[Dave Birch] The GSMA have been developing a telecommunications operator-centric model of an NFC mobile payments ecosystem. By the way, in the interests of openness and transparency I should declare that the GSMA were kind enough to ask me to be a judge at this year’s Global Mobile Awards — which is fantastic because the awards ceremony in Barcelona is being hosted by the fabulous Tim Minchin — and I will be moderating the session on innovative mobile payment services featuring Olivier Piou (CEO, Gemalto), Osama Beider (VP Payments, Google), Rodger Desai (CEO and Co-Founder, Payfone), David Marcus (VP Mobile, PayPal) and Bill Gajda (Global Head of Mobile, Visa) which will be terrific. But back to the operator-centric model and what this may mean for the role of telecommunications operators in the mobile money ecosystems of the future.

The GSM Association has released a new version of its NFC Handset APIs & Requirements, used by phone manufacturers as a reference for what mobile network operators want to see in the devices they order.

[From GSM Association issues new NFC handset requirements • NFC World]

Jolly good. Naturally, being operator-centric, the model they are evolving is also SIM-centric, and while that may seem a minor technological detail to high-powered mobile business-persons, it has some implications.

The new document includes two potentially market-changing and controversial requirements for phones like the Galaxy Nexus that are capable of supporting more than one type of secure element and accompanying mobile wallet service:

* Only one secure element must be active at any one time
* NFC phones must ship with the NFC SIM, which would be issued and controlled by the carrier, set as the default active secure element

[From GSM Association issues new NFC handset requirements • NFC World]

Setting aside the controversy that this may cause — obviously, there is something that needs to be resolved between operators shipping SIM-based SEs and the suppliers (e.g., Google and likely Apple) delivering handset-based SEs and the service providers (e.g., banks) who might want to use external SEs — it does once again stimulate the question as to how the NFC ecosystem may evolve over the coming year, once more of these SEs of any form are out in consumers’ hands.

Dave Birch, chair of the digital money forum and director at Consult Hyperion, previously said: “The chips put into the phones are secure.
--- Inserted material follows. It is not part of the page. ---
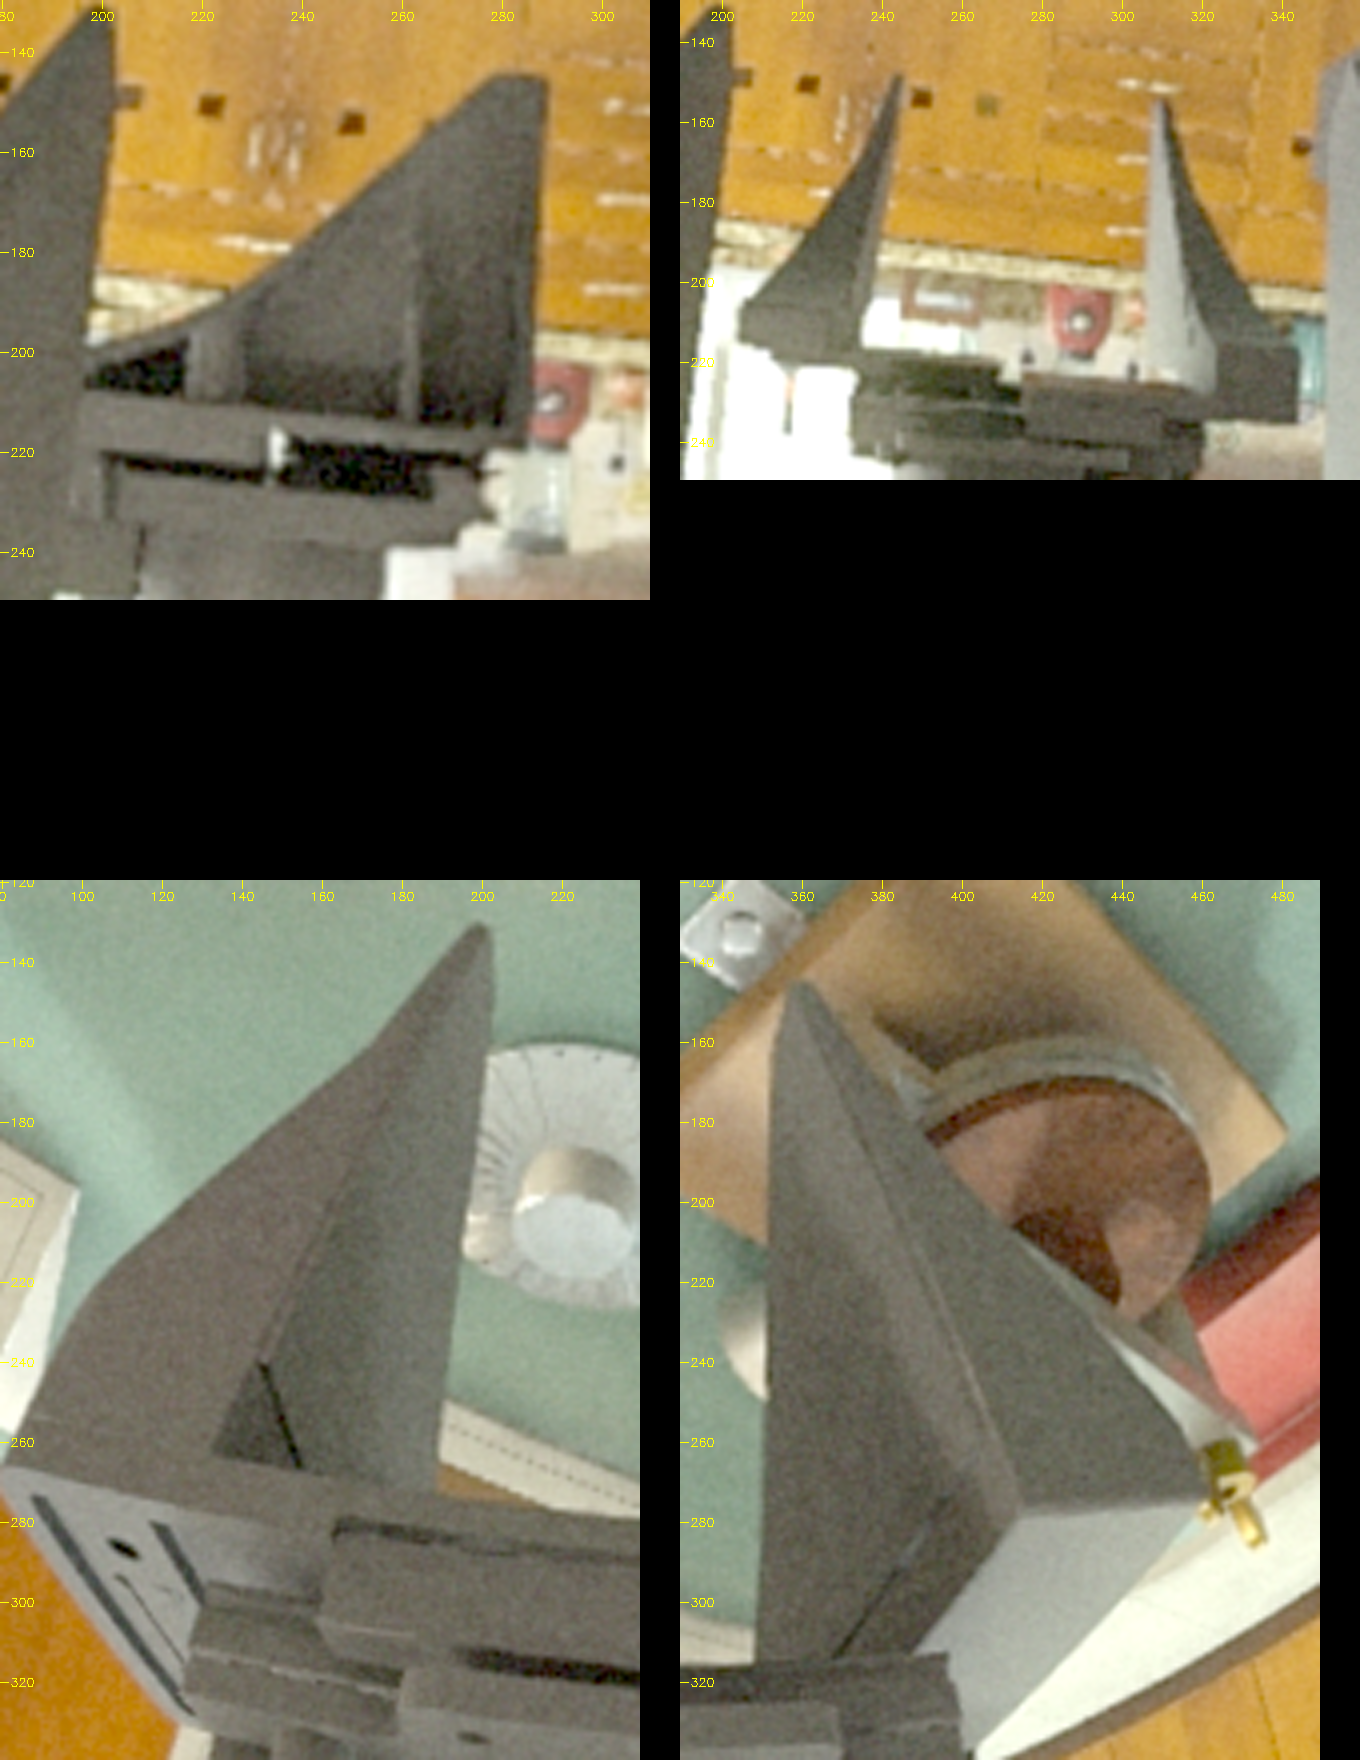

But that is not enough. They need to be part of a secure value network.”

[From Near field communications: Are UK retailers ready for Google’s mobile wallet? – 6/6/2011 – Computer Weekly]

And I stand by the comment. So what would that secure value network look like and what would be the role of the telecommunications operator — or communication services provider (CSP) to generalise — as a smart pipe, by which I mean a dumb pipe that provides digital identity and digital money services: these services can then be used by a variety of wallet providers to deliver payment, loyalty, ID and other application-layer services to the customers. It may well be that the operator will want to have its own application-layer play, but to my mind this should be kept separate from the infrastructure provision for both practical reasons to do with sound design and delivery principles and as preparation for a likely future regulatory split (I can easily envision operators being required by regulators to provide open, transparent and non-discriminatory to the smart pipe services) between the wallet and the operator’s smart pipe.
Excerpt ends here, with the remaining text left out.